The deeper sudestada develops when a coastal low draws sustained south-east winds across the long fetch of the South Atlantic — the system can pile water against the Argentine coast and lift apparent water levels a metre or more above predicted, and the same wind builds the surf at Cabo Corrientes and Playa Grande into closeout shorebreak. Quequén further south at the Necochea river mouth amplifies surge events through its working port geometry. The sportfishing fleet running for striped marlin, dorado, and pejerrey out of the harbour, the working stevedores on the dock at the wharf, the alfajor-eating beach culture along the Bristol promenade, the surf community at Cabo Corrientes and Playa Chica, and the sea-lion colony that has made the harbour breakwater into Argentina's largest urban pinniped haul-out all read the table for different windows.

Open-Meteo Marine drives the gridded predictions on this page; for authoritative Argentine tide data, the Servicio de Hidrografía Naval of the Argentine Navy publishes the official tide tables and operates the harbour reference gauge.

Common questions

Tide questions about Mar del Plata, Buenos Aires

Quick answers to the most common questions about tide times, range, and water access at Mar del Plata, Buenos Aires.

When is the next high tide at Mar del Plata?

The hero block shows the next high tide at the Mar del Plata harbour gauge in local Argentine time (ART, UTC-3 year-round, no DST). The 7-day table covers all daily highs and lows. The Quequén harbour 100 kilometres south reads about 30 minutes behind the Mar del Plata gauge on the same flood.

What's the typical tide range at Mar del Plata?

Mean range is about 0.9 metres at the harbour gauge — a moderate semidiurnal swing. Spring tides push close to 1.4 metres and neaps drop near 0.5. Two highs and two lows of comparable size about twelve and a half hours apart. The pattern is cleaner here than further north at the Río de la Plata estuary, where the southerly sudestada wind events override the astronomical signal completely.

Where do these tide predictions come from?

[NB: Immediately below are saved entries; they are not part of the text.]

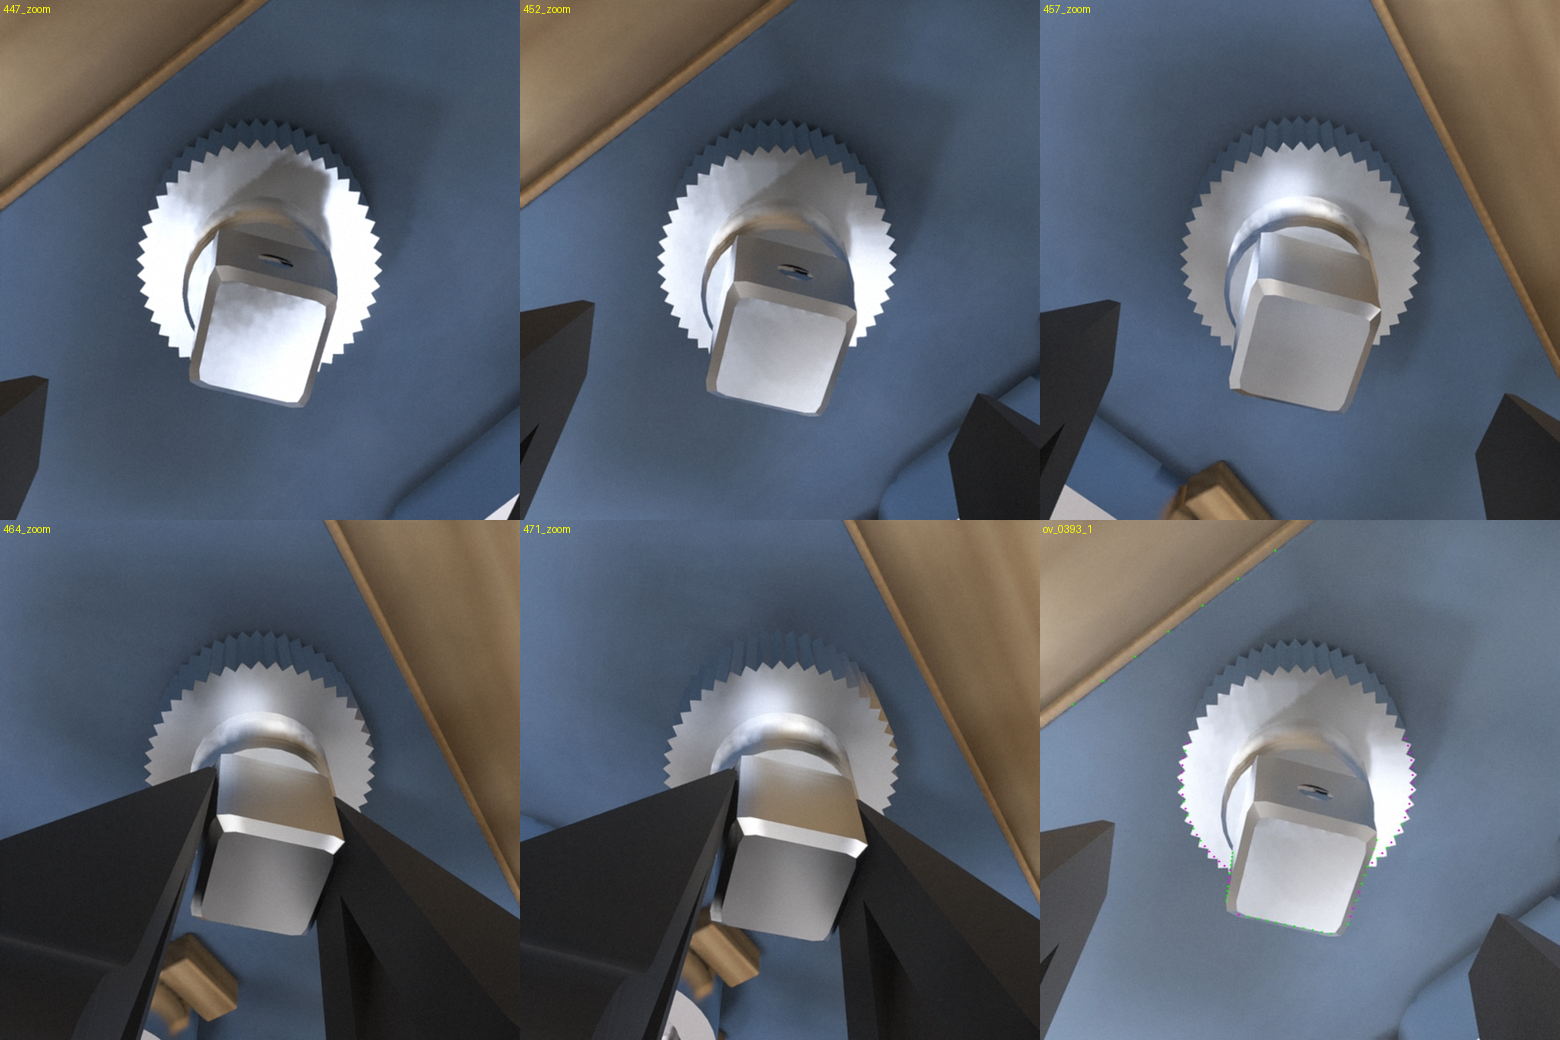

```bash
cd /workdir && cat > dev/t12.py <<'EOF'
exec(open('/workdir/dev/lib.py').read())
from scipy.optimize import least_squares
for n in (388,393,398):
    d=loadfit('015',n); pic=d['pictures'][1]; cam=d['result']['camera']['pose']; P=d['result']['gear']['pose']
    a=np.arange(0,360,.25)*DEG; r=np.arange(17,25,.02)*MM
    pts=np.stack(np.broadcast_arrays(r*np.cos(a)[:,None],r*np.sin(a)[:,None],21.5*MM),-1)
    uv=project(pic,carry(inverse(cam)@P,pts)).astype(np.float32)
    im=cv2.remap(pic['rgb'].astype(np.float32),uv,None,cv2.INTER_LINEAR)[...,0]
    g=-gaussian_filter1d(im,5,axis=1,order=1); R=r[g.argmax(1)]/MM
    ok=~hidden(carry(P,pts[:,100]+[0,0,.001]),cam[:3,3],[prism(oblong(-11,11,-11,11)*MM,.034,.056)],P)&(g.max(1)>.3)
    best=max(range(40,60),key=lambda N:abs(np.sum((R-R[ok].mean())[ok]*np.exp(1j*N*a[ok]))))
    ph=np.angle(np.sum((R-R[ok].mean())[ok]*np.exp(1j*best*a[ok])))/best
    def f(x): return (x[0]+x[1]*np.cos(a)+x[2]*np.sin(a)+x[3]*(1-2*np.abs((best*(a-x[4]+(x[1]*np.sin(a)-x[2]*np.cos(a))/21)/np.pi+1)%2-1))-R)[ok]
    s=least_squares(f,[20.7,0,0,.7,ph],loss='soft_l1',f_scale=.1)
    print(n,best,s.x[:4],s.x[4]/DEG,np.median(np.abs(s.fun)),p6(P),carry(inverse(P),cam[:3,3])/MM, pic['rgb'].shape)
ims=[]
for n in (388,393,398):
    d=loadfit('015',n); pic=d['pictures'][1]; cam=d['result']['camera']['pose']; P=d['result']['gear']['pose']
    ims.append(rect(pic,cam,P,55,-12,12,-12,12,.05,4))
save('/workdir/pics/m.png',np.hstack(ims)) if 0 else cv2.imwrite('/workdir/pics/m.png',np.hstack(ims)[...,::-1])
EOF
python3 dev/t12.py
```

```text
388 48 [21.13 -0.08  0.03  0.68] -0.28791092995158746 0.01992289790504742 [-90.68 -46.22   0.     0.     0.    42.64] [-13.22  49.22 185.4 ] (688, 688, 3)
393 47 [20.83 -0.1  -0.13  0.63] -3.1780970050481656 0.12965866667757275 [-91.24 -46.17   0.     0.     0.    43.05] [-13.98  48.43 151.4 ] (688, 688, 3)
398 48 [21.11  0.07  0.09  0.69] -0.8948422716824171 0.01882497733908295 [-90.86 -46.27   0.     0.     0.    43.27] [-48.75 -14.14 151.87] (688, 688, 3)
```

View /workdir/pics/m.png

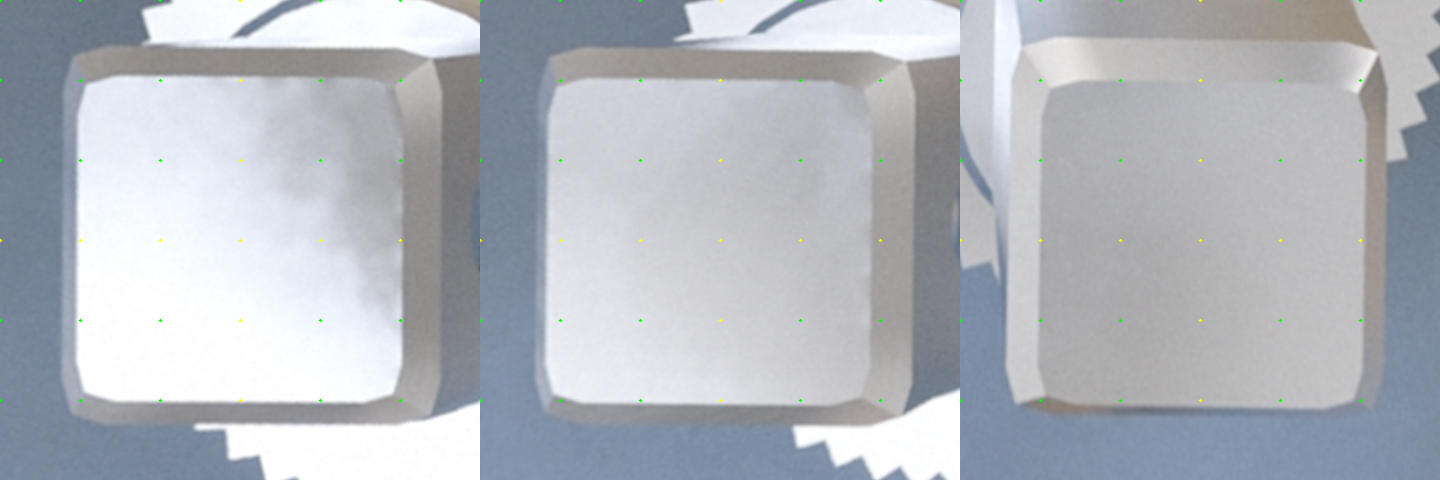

Open-Meteo Marine, a gridded global ocean model. Useful for planning the Bristol and Playa Grande beach windows, the Cabo Corrientes surf sessions, and the harbour-fleet sportfishing departures. For authoritative Argentine tide data, the Servicio de Hidrografía Naval (SHN) publishes the official tide tables and operates the Mar del Plata reference gauge.

How does the sudestada affect water levels at Mar del Plata?

The sudestada is a sustained south-east wind event that develops when a slow coastal low draws air across the long South Atlantic fetch toward the Argentine coast. The wind piles water against the shore and can lift apparent water levels a metre or more above the predicted astronomical tide, particularly when the surge coincides with high tide on a spring cycle. The Río de la Plata at Buenos Aires sees the worst impact because the funnel geometry concentrates the surge; Mar del Plata gets a smaller version of the same effect plus heavy onshore swell on the open coast.

Is this safe to use for navigation?

No. For piloting in or out of the Mar del Plata harbour, transiting the South Atlantic shelf, or working the Quequén approach use the Servicio de Hidrografía Naval authoritative tide tables, the Prefectura Naval Argentina notices to mariners, and the harbour-master pilotage guidance. Sudestada and pampero events can override the harmonic signal entirely and demand real-time forecasts.